By 2007, Lehman Brothers held $111 billion in real-estate assets and securities, more than four times its shareholder equity.11 It was also heavily leveraged, meaning that a relatively minor downturn could wipe out the value of its portfolio.
For most of 2008, Lehman Brothers attempted to unwind its positions by selling stock and decreasing leverage; however, investor confidence continued to bleed out. After a failed takeover by Barclays and Bank of America, Lehman Brothers declared bankruptcy.12
What Happened to Bear Stearns’s Investors After the Collapse?
As part of the stock-swap deal with JPMorgan, Bear Stearns investors received about $10 of JPMorgan stock in exchange for every share they owned from Bear Stearns. This was a sharp discount from the final share price of $30.2. Had those investors kept those shares, they would have recouped their losses 11 years later, according to the Wall Street Journal.
What Role Did Deregulation Play in the Bear Stearns’ Collapse?
Some economists have attributed the subprime mortgage crisis to financial deregulation, particularly the 1999 repeal of parts of the Glass-Steagall Act. This repeal removed the legal barriers between commercial and investment banking, allowing banks like Bear Stearns to issue and underwrite securities. These securities would ultimately become a significant catalyst for the financial collapse.14
Who Benefited From the Bear Stearns Collapse?
While there are no clear winners from the Bear Stearns collapse, stockholders would have suffered arguably more significant losses had the bank gone bankrupt. JPMorgan Chase, which acquired Bear Stearns at fire-sale prices, would also benefit, although it would be some time before JPMorgan would break even.13
Who Went to Jail for the 2008 Financial Crisis?
Although the 2008 financial crisis caused a public outcry, there was no reckoning for the blamed bankers. Two managers at Bear Stearns hedge funds were arrested for misleading investors but found not guilty.15 The only successful prosecution was Kareem Serageldin, a Credit Suisse executive convicted of mismarking bond prices to hide the bank’s losses.
Formerly one of the largest investment banks on Wall Street, Bear Stearns’ collapse is now regarded as a cautionary tale against corporate greed and the whims of the free market.
In the housing bubble of the early 2000s, Bear Stearns leaned heavily into mortgage-backed securities, vastly underestimating the risks of the subprime housing market. When the housing market collapsed and borrowers began to default, the value of those securities plummeted.
Ultimately, JPMorgan bought Bear Stearns in a fire sale. Since the Federal Reserve supported the purchase, the acquisition raised ethical questions about corporate bailouts and the government’s role in a market economy.
Conclusion
- Bear Stearns was a New York City-based global investment bank and financial company founded in 1923. It collapsed during the 2008 financial crisis.1
- Before the financial collapse, Bear Stearns was one of the most well-regarded financial institutions.
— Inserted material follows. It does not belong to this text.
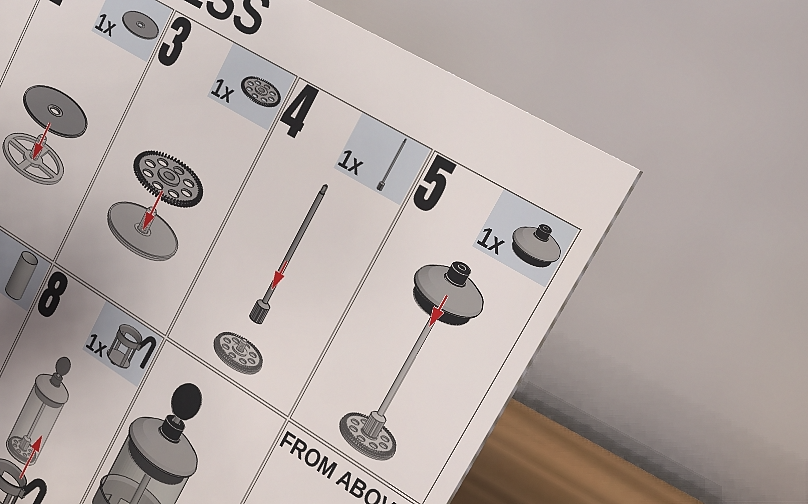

- By 2008, the firm’s flagship hedge funds were overexposed to mortgage-backed securities and other toxic assets, which had been purchased with high leverage.
- The company was sold to JPMorgan Chase for $10 a share, well below its value before the crisis.2
- The collapse of Bear Stearns precipitated a broader collapse in the investment banking industry, which also took down major players like Lehman Brothers.